Maloca do Pacaembu

A mesa é ampla e um a um os pratos vão se sentando para o almoço, uma cadeira após a outra, todas atrás da refeição vegetariana da mestra Govinda.  Ao redor da mesa estão garfos participantes de diversos iniciativas, empresas e projetos trabalhando com comunicação, cultura e tecnologia, são eles: Mapa da Cachaça, Ecolab, Filmes para Bailar, Grão Filmes, Como Faz, Cardume e os Artistas no Telhado, além de Alícia Peres, Debora Sales e Bruno Fernandes, autônomos, ou Indivíduos Não Governamentais (INGs) mesmo.

A Maloca é um casarão de frente pro portão 21 do estádio do Pacaembu. Nas quartas e domingos quando tem jogo, as salas do casarão viram uma extensão da torcida do Corinthians, do Palmeiras, quase dá para encontrar um mancha verde ou gavião tomando um copo dágua ou berrando na cozinha. Os ocupantes um dia tiveram a saudável ideia de assistir ao jogo no telão curtindo o som ambiente da torcida vizinha. Foi horrível, a torcida cantava as jogadas com dezenas de segundos de antecedência enquanto o telão inútil mostrava o passado. Sem futebol por lá, além das torcidas cantando enquanto você está no banheiro. As festas no telhado, porém, não possuem esse problema.

Maloca está ocupada por esse pessoal há quase dois anos e foi reformada recentemente, piso novo, paredes pintadas, dá pra sentir ar fresco por ali. Boa parte do pessoal ocupante vem da Casa da Cultura Digital original, espaço que aconteceu no castelinho da rua Vitorino Carmillo entre 2009 e 2014 e merece um post completo só para ele. Outro dia. Toda forma, o grupo que veio de lá para a Maloca fez isso em conjunto, para manter o espaço de afinidades que haviam encontrado e não abriram mão.

Por exemplo, é comum os grupos contratarem outros membros da casa para dar conta de projetos maiores e demandas específicas. Ali, os diferentes grupos conseguem se aglutinar ou dissolver de acordo com a proposta de cada trabalho, dando flexibilidade e alcance para as diferentes empresas, cada uma com sua contribuição própria.

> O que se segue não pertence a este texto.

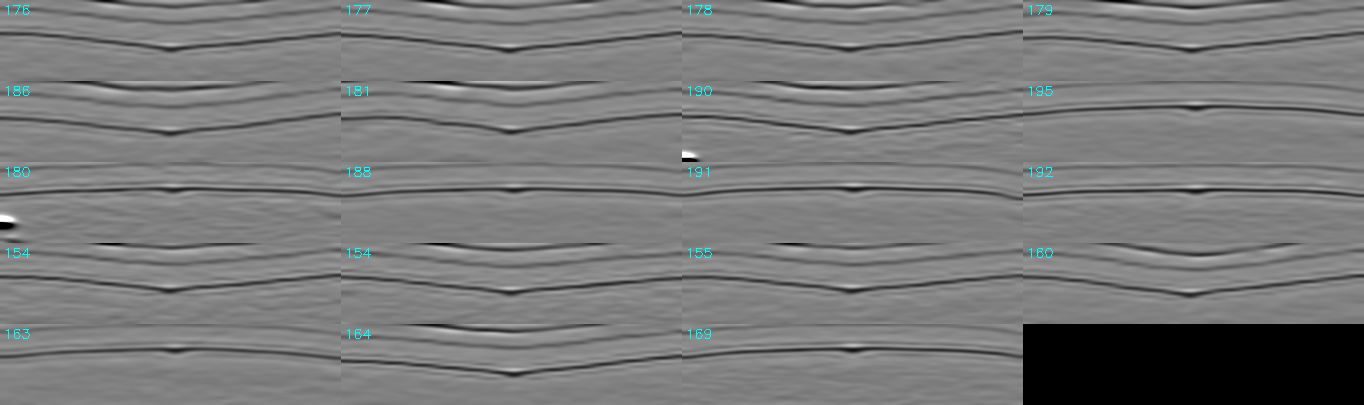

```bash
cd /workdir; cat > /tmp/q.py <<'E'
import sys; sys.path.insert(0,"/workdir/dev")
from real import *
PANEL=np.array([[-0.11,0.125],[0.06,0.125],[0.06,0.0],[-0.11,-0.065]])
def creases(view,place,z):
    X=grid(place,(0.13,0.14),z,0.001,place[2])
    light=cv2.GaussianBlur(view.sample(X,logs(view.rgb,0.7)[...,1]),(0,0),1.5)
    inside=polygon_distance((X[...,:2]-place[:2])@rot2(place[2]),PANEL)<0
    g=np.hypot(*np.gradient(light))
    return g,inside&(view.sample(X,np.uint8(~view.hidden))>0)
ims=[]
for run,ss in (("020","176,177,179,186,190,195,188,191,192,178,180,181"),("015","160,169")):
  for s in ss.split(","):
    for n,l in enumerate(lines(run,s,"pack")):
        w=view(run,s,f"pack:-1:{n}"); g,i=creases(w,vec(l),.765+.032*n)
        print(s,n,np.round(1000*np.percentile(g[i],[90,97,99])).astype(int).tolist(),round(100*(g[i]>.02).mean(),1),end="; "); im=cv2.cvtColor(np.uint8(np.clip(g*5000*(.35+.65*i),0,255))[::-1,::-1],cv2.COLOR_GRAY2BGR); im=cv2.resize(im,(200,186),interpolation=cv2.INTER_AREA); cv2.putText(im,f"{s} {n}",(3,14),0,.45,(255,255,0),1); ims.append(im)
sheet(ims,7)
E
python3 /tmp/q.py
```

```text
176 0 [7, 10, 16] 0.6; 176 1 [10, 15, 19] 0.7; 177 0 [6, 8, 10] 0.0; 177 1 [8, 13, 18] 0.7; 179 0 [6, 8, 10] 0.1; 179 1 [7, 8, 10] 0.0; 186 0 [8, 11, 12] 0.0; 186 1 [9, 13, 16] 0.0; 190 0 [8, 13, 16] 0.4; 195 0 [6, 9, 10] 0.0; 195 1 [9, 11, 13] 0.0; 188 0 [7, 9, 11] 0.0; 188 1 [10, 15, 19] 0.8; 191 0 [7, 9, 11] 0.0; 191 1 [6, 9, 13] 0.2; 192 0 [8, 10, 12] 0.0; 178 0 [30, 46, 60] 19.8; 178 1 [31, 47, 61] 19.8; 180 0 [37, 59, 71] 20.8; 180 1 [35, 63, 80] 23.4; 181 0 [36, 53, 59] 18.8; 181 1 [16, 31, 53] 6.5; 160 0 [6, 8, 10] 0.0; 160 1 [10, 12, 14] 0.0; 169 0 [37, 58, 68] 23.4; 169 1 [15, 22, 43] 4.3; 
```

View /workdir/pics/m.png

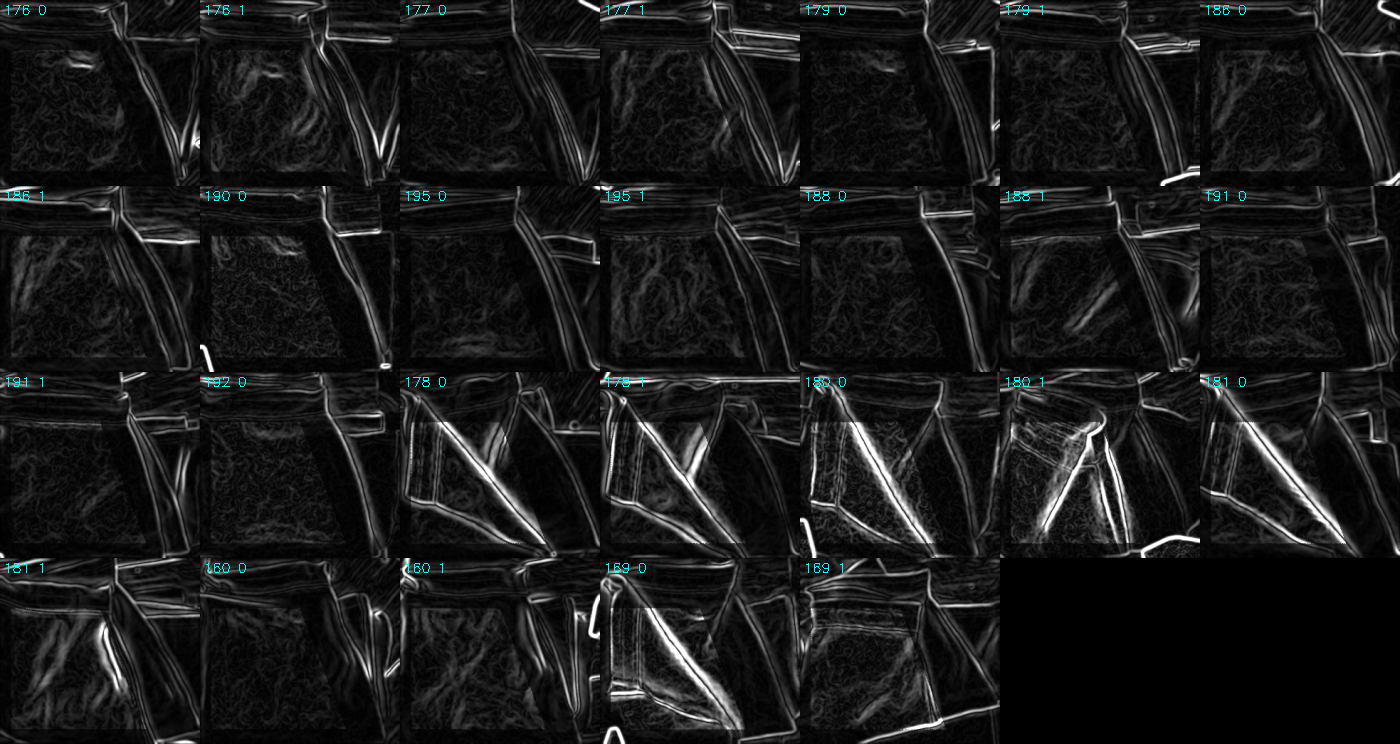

E, além disso, não vamos esquecer do Ozzy. Um cachorrão dourado, grande e feliz. Ele estará lá quando você passar para visitar (toda terça e quinta a Govinda faz um almoção vegetariano dos deuses, pode crer que vale os R$ 20). Vira e mexe tem festa por lá, ou você também pode visitar a piscina que tentaram encher com água da chuva no meio da seca, he, não deu certo. Não tem água, mas tem cerveja e o Ozzy, feliz. Dê umas palmadas de carinho nas costelas e jogue longe aquele brinquedo babado de correr atrás que todo cachorro deveria ter.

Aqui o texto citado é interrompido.